For some reason, the nut intonation became unusual on this one, I had to test the strings several times when I measured, but got the same result every time. Apart from the fact that the neck is a bit fat (which is common on newer Levin parlor guitars) everything felt good with the guitar. It sounds like it should!

It is now sold.

GammelGura showcase

Check out this video made by Andreas Brink, the man behind the TV documentary about Levin. A very good showcase for an GammelGura. This one was made a couple of years ago before I came up with hardwood plugs, but it has an early segmented saddle, the nut intonation and a bridgeplate in spruce. This one is also a little more original than usual with the original bridge in black painted maple :-)

New batch

I still have some laggards in the previous batch, mostly those that have not been sold yet. But I went through my queue this weekend and five guitars in turn are in the shop and will start working on. As always, it's a mixed bag with Levin and European parlor guitars. Some in good condition and others genuine "wrecks" that require a little more glue :-)

GG174 Levin 1920, fixed bridge

This is one of three Levin 1920 parlors from one and the same customer with serial numbers in a row! One has already been given a simpler renovation, but the other two will be real GammelGura. This one was in good condition and equipped with a fixed bridge.

GG175 Levin 1920, floating bridge

The second of the three in sequence was not in as good condition, to say the least. It will be easy to take it apart when the bottom is already loose! This one had a floating bridge and a "mickey mouse" tailpiece.

GG176 European

The one in best condition was this one. Probably German and made around 1910, but it may be older than that. It has "wrong-turned" tuning screws, ice-cone heel and a typical mother-of-pearl rosette. The bridge is a bit more unusual as it is very straight and simple and not a mustache bridge that is usually the norm. Nice maple in the bottom!

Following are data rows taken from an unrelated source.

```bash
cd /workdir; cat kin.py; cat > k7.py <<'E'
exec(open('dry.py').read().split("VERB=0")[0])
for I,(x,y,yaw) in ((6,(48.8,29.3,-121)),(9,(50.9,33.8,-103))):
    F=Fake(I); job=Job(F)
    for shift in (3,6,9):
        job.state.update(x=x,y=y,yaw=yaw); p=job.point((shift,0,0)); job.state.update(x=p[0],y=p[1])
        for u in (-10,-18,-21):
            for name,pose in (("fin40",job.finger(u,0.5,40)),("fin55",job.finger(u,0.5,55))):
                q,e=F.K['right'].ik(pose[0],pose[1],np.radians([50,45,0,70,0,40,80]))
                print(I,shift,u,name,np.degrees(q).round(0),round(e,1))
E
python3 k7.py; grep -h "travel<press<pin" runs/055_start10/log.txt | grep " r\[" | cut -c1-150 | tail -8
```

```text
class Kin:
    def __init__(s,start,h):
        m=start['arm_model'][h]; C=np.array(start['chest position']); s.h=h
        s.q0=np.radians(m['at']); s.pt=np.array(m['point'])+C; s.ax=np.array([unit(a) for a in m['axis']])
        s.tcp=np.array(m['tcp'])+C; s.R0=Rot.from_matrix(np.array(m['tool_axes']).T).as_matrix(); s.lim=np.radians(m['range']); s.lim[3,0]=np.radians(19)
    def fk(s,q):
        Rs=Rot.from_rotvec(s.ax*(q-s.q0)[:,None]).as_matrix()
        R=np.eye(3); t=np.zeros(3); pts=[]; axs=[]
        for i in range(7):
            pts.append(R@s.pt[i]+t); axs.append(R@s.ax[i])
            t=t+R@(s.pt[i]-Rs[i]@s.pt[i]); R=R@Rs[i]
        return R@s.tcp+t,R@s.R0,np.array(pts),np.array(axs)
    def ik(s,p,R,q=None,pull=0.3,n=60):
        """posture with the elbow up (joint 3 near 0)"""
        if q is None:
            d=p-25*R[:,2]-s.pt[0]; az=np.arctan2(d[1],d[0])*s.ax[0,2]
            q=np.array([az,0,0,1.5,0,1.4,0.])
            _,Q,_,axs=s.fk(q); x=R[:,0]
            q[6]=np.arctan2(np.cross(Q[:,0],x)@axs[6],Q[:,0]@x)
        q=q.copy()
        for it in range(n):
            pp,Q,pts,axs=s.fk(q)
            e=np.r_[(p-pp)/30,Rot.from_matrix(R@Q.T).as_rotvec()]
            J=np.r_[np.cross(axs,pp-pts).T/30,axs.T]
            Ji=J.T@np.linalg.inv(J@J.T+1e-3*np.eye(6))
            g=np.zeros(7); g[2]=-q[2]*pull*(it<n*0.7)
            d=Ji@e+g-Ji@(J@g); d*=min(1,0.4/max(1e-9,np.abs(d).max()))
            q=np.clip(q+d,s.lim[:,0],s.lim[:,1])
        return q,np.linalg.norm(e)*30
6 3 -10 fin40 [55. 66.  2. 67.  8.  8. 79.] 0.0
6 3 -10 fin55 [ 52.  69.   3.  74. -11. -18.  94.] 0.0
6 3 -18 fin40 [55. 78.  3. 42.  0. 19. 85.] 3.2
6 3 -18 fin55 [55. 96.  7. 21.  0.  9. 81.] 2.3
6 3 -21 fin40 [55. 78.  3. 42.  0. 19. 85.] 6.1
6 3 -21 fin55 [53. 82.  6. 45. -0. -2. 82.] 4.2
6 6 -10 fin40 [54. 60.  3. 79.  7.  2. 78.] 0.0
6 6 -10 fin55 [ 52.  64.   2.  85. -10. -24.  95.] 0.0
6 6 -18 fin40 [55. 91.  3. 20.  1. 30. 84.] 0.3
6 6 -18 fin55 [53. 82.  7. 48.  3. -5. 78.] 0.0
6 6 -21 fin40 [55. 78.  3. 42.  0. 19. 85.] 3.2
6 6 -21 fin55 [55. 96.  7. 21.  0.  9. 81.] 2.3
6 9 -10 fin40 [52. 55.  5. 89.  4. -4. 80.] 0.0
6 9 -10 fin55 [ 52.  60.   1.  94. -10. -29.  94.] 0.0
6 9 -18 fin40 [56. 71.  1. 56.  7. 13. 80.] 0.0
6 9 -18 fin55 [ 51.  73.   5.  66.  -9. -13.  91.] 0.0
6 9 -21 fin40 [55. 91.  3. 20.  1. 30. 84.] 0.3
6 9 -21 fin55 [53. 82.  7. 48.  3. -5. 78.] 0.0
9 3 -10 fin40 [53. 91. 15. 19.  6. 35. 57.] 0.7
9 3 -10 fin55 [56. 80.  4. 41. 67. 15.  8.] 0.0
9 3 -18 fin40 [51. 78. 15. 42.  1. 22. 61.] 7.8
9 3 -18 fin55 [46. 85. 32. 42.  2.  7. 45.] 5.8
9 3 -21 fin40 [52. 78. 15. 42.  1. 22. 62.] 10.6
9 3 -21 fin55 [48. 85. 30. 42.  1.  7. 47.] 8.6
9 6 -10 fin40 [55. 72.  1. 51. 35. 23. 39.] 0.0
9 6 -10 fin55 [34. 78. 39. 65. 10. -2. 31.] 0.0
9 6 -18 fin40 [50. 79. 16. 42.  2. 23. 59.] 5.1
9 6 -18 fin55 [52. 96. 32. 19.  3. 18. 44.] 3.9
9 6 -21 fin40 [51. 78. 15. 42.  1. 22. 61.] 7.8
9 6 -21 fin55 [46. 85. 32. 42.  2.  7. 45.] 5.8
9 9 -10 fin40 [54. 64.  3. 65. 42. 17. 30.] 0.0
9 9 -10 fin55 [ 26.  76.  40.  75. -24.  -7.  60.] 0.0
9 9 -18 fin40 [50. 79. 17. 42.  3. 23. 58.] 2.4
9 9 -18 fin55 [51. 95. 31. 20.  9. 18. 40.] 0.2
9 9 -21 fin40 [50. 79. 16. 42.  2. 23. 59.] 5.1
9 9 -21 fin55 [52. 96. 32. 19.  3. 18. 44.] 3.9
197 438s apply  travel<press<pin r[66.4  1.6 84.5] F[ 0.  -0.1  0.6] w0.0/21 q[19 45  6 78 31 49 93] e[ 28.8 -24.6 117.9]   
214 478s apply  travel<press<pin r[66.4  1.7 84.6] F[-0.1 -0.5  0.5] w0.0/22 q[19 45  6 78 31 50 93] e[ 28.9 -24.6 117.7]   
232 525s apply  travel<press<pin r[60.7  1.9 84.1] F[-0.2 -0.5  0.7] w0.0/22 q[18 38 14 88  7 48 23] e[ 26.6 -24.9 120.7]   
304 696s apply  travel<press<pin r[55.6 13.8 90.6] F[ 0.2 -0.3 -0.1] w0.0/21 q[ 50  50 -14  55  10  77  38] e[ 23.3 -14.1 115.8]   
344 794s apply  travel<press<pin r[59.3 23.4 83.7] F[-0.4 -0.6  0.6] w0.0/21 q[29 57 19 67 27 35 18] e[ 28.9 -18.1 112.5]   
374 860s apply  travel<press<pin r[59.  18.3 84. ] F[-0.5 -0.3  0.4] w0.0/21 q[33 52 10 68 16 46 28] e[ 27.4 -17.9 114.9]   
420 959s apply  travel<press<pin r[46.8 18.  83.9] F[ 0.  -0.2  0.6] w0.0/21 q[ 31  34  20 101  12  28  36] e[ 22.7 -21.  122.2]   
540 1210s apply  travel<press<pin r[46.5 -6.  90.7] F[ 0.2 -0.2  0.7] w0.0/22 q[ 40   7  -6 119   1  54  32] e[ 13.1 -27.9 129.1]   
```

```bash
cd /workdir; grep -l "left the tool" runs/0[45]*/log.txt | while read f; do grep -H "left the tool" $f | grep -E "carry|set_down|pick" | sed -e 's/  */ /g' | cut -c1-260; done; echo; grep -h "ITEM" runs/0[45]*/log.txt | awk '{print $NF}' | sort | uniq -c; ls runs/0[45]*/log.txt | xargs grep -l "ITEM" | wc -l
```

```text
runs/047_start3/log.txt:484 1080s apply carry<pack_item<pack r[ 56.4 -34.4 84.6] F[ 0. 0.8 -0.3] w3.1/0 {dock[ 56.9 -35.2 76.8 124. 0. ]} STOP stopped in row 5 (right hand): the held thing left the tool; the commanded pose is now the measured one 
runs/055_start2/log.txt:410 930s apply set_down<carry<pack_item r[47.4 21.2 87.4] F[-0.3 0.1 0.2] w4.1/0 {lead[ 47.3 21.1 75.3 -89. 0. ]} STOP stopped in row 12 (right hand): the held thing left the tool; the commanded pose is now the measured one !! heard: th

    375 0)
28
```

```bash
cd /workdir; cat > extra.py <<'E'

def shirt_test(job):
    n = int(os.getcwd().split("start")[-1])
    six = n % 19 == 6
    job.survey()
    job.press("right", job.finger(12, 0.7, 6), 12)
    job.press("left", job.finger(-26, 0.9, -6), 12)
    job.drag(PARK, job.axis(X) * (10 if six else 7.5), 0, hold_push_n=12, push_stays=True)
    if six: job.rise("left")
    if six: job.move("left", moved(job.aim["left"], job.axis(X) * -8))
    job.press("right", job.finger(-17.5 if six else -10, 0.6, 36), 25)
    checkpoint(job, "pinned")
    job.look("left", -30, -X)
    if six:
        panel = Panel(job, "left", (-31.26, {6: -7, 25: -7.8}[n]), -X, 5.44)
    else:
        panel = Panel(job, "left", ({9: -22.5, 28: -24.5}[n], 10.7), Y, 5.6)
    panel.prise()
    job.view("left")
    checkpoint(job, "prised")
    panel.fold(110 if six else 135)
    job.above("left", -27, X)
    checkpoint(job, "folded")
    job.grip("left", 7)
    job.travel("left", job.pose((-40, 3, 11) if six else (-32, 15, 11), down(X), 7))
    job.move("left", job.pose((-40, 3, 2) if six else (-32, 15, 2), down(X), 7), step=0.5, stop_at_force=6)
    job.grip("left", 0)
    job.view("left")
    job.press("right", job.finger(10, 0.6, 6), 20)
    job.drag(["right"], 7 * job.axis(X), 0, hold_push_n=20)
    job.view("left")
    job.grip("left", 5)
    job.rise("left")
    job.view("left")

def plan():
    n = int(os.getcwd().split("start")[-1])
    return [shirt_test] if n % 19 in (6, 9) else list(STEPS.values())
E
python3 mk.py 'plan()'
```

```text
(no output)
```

GG177 European, No. 23 from the waiting room

This guitar is probably not as old as it looks, I may be wrong. It was a period in the 1920s and 1930s in Germany when they made guitars in the old style with e.g. mustache stall and ice cone heels. Sometimes even a fingerboard at the height of the top and wood tuning screws to imitate Renaissance guitars. This one has a very nice sound hole decoration, old tuning screws and mustache bridge, but also an adnustable saddle that breathes 1930s. At some point, it has probably been in water or received a proper blow to the end plug. This one will also be easy to take apart :-)

Addendum: Got the guitar apart and I think it is really old, about 1900 or even. 1800s. Beefy tuners, no bridgeplate and visually old hot hide glue and wood make me change my mind. The adjustable intonation plate on the bridge is original, but the time around 1900 was also the time for many inventions on guitars where metal was used in many ways. The decoration in the sound hole is a separate piece of wood that has been carved out and glued to the inside of the top.

GG178 Parlor with ornate bridge

The oldest guitar in the collection is probably this one, I guess in the 1890s. Could be Swedish made, I recognize the natural color neck from other old Swedish parlor guitars and the slightly clumsy body shape. The surprising bridge can be thought to be original, it is at least the same spirit as the KB guitars from the turn of the century 1900. It can also be a later addition. Even if the bridge is not optimal for the perfect sound, it must be allowed to remain. I have to do what I can and adjust the bracing accordingly!

Addendum: It was not visible in the pictures, but the lid is really deformed where the stable rotated in. That it is old is no doubt, no stable plate and the third bar placed behind the stable instead of in front as it should. The lid was also unusually thin, about 2,5 mm. The decoration at the stable is a whole piece of wood with the rectangular stable glued on top.